ГЛАВА ДВАДЦАТЬ ШЕСТАЯ
Весть о победе Советской Армии в Сталинграде докатилась и до далекого Княжина. Ее привез возвратившийся из района председатель колхоза Петр Петрович Крутовских. Не успел он поделиться дома этой вестью с соседями, как их ребята вместе с Кузькой Русских мгновенно разнесли ее по всей деревне. Влетела она, как яркий луч солнца в ненастье, и в дом Железновых.
— Чего вы такой толпой? Сходка, что ль? — угрюмо бурчала Аграфена Игнатьевна. — Дверь-то закройте! Господи, снегу-то сколько нанесли...
— Тетя Глаша, постой, не бурчи, — остановил ее Володя, сын Крутовских, — радость! Наши Сталинград освободили!
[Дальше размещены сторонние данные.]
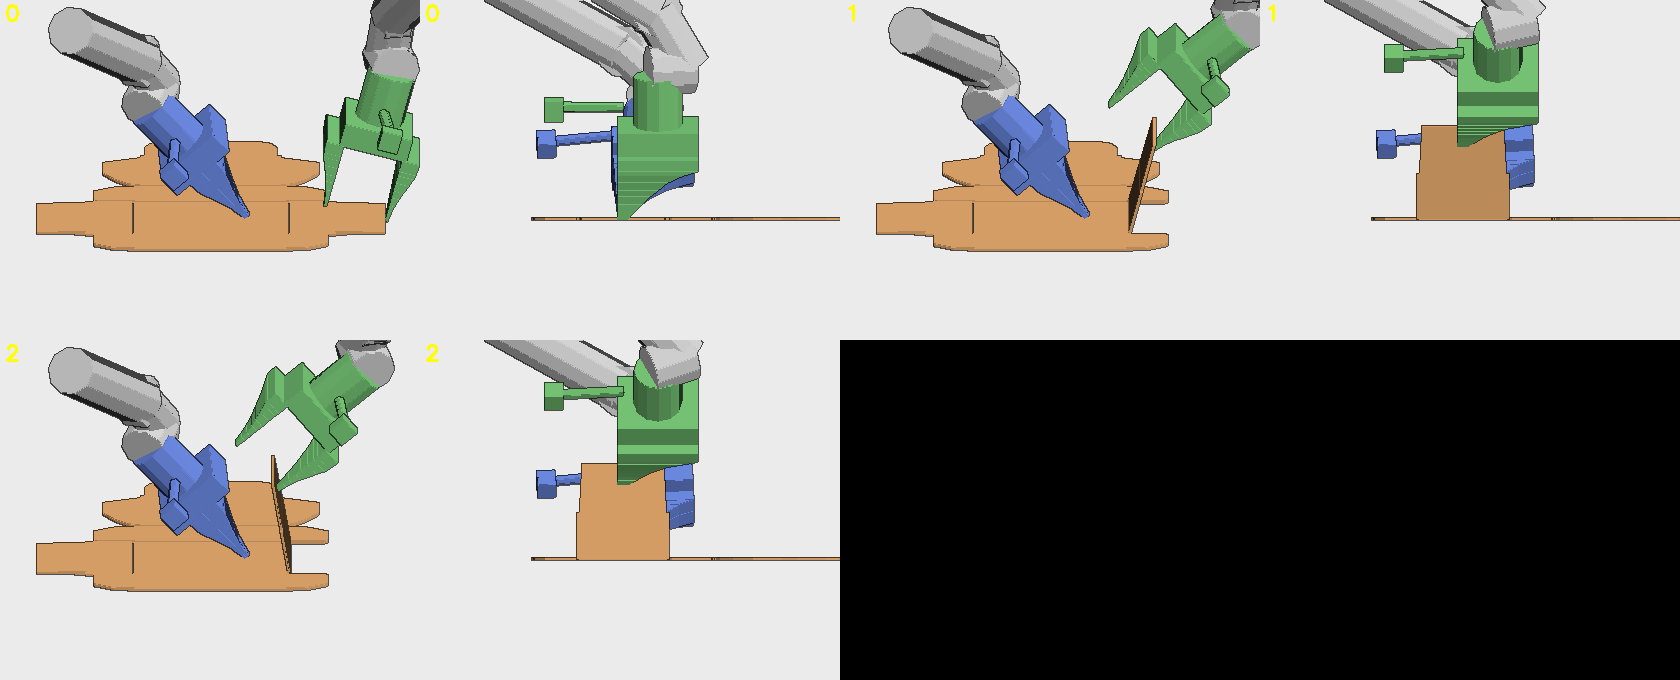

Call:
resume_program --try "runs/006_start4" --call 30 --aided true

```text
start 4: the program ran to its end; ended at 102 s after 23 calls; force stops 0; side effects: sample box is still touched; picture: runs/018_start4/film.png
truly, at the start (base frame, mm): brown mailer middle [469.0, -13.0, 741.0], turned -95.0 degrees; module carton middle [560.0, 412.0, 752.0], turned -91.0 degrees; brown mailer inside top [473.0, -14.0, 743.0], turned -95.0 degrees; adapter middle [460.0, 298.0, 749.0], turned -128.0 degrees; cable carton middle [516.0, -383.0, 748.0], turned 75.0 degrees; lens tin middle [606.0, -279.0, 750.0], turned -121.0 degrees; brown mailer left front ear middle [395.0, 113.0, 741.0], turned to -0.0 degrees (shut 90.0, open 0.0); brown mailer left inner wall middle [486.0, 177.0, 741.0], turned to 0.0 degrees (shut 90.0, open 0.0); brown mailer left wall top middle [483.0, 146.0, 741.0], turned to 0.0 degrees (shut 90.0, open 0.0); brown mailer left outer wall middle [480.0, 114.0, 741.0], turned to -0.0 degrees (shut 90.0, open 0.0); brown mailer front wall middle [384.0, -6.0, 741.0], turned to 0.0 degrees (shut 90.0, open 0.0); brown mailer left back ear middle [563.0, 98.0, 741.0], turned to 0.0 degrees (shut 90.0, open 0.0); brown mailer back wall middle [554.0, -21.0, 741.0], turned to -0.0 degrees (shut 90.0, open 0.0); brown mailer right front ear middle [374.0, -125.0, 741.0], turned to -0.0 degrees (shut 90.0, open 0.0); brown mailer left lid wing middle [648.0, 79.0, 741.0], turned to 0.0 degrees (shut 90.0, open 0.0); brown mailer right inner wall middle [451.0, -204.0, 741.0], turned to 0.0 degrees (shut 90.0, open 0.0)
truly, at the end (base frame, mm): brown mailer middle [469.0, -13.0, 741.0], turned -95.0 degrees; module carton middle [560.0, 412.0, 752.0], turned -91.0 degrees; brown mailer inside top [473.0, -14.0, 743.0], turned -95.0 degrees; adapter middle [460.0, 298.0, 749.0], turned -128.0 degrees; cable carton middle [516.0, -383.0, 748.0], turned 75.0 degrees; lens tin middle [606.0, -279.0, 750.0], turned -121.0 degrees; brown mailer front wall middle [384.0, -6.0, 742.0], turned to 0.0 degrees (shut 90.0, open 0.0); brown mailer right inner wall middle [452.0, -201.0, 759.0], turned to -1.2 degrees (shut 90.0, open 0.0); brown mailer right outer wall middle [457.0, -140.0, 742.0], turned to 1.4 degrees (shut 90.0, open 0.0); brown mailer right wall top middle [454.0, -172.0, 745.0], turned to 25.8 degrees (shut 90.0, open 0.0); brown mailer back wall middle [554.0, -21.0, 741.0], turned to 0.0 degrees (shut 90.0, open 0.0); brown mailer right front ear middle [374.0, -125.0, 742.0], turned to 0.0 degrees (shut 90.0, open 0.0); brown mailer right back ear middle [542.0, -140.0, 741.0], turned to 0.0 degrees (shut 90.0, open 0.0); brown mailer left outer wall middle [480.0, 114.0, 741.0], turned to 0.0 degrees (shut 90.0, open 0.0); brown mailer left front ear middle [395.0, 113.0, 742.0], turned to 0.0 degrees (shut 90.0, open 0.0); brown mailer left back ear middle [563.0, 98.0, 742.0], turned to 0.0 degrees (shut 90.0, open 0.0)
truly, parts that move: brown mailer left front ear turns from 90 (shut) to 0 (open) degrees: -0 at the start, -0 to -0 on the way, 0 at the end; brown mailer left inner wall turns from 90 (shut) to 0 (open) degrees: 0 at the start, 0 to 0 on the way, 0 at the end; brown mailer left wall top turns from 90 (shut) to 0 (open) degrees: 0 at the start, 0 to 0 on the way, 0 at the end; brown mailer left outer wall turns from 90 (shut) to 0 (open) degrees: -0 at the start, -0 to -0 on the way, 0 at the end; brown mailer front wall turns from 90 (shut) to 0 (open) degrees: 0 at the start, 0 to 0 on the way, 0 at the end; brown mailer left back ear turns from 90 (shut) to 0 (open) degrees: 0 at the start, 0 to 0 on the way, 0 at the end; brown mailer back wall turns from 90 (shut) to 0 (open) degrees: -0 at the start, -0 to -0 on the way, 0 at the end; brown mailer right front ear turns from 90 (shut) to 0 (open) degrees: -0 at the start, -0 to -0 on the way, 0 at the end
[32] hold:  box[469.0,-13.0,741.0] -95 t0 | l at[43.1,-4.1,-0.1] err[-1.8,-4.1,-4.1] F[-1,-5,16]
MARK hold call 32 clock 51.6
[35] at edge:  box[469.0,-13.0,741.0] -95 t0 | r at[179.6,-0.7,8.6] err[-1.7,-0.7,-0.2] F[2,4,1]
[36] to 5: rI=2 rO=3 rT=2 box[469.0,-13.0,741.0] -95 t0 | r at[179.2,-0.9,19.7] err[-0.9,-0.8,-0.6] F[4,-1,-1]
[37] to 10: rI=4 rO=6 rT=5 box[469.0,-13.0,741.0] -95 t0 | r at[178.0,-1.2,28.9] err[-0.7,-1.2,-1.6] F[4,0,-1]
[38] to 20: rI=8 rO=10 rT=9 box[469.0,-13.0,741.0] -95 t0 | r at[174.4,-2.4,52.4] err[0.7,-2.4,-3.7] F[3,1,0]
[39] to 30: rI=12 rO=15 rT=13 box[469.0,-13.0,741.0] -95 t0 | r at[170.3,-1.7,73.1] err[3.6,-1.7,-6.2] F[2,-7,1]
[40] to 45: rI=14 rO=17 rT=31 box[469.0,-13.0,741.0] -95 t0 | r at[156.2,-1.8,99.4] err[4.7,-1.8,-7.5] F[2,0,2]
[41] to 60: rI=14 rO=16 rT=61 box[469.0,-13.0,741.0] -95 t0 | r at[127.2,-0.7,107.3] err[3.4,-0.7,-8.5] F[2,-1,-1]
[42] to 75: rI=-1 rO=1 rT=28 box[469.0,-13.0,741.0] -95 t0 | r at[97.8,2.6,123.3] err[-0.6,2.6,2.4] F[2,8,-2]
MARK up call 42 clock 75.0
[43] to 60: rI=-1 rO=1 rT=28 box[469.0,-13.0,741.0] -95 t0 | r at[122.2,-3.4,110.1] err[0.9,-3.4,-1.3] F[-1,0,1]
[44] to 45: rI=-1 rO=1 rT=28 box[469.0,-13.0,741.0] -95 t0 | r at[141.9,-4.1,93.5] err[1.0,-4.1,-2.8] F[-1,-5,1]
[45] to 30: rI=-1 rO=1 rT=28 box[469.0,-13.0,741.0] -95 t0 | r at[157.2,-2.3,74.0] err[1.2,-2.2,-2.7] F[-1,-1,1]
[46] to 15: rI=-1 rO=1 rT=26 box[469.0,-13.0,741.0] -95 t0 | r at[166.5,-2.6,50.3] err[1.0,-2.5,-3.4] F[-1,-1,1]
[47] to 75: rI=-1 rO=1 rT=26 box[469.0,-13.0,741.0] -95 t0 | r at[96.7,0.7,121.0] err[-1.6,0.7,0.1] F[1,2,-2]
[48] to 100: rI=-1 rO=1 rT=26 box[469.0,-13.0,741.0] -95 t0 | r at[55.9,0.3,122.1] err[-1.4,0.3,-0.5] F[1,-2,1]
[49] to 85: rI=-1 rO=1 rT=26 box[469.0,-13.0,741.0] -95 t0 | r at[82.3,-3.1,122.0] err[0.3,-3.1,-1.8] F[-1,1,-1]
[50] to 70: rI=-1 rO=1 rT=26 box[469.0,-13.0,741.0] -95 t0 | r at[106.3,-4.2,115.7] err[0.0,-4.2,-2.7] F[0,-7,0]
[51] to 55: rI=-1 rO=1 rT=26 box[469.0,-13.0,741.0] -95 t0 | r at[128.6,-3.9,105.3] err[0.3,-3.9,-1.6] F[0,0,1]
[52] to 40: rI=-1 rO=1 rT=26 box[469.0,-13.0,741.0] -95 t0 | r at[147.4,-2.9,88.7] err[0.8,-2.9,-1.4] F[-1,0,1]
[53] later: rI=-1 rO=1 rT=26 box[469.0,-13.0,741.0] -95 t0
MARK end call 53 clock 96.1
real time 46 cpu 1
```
Тьму-тьмущую фрицев, а вместе с ними пятнадцать генералов и еще вдобавок их главного — по-ихнему не помню, по-нашему — маршала — в плен взяли! И дальше их гонят!
— Слава тебе господи! — перекрестилась Аграфена Игнатьевна. — Да что же вы, милые мои, стоите-то? Садитесь. Кваску вот, пожалуйста, — сняла она блюдце с кувшина. — Как же это так получилось-то? Расскажите.
— Некогда, тетя Глаша. Нам еще бежать надо, — почти хором ответили ребята и рванулись в дверь.
— А мать обрадовали? — остановила она Кузьму. Тот, не задерживаясь, ответил на ходу:
— Обрадовали. Даже помогли лампадки затеплить.
— Даже лампадки, — шептали ее старческие губы. — Да, да, и мне надо затеплить. — И она засеменила на кухню, взяла там спички и, вернувшись в горницу, зажгла висевшую перед образами лампадку. После, опустившись на колени, молилась, отбивая земные поклоны, — за победу Красной Армии, за здравие воинов Якова и Веры и за пропавшего без вести Юры.
Молилась в душе и Пелагея Гавриловна с невесткой Марфушей.
Скрип двери, ворвавшийся холод заставили их обернуться.
Вошел командир.
— Вы к нам? — растерянно спросила Марфуша.
— Я к старшему лейтенанту Русских Василию Назаровичу.
— А его нет, в отъезде, к братеннику по делу уехал... — поспешила ответить Марфуша. — Раздевайтесь, подождите, он должен скоро возвратиться.
— Спасибо. Я потом зайду. У меня здесь есть дела.
— Что ему передать? — глядя на невестку, взволновалась свекровь.
— У меня к нему личное, — замялся офицер. — Понимаете, он просрочил отпуск.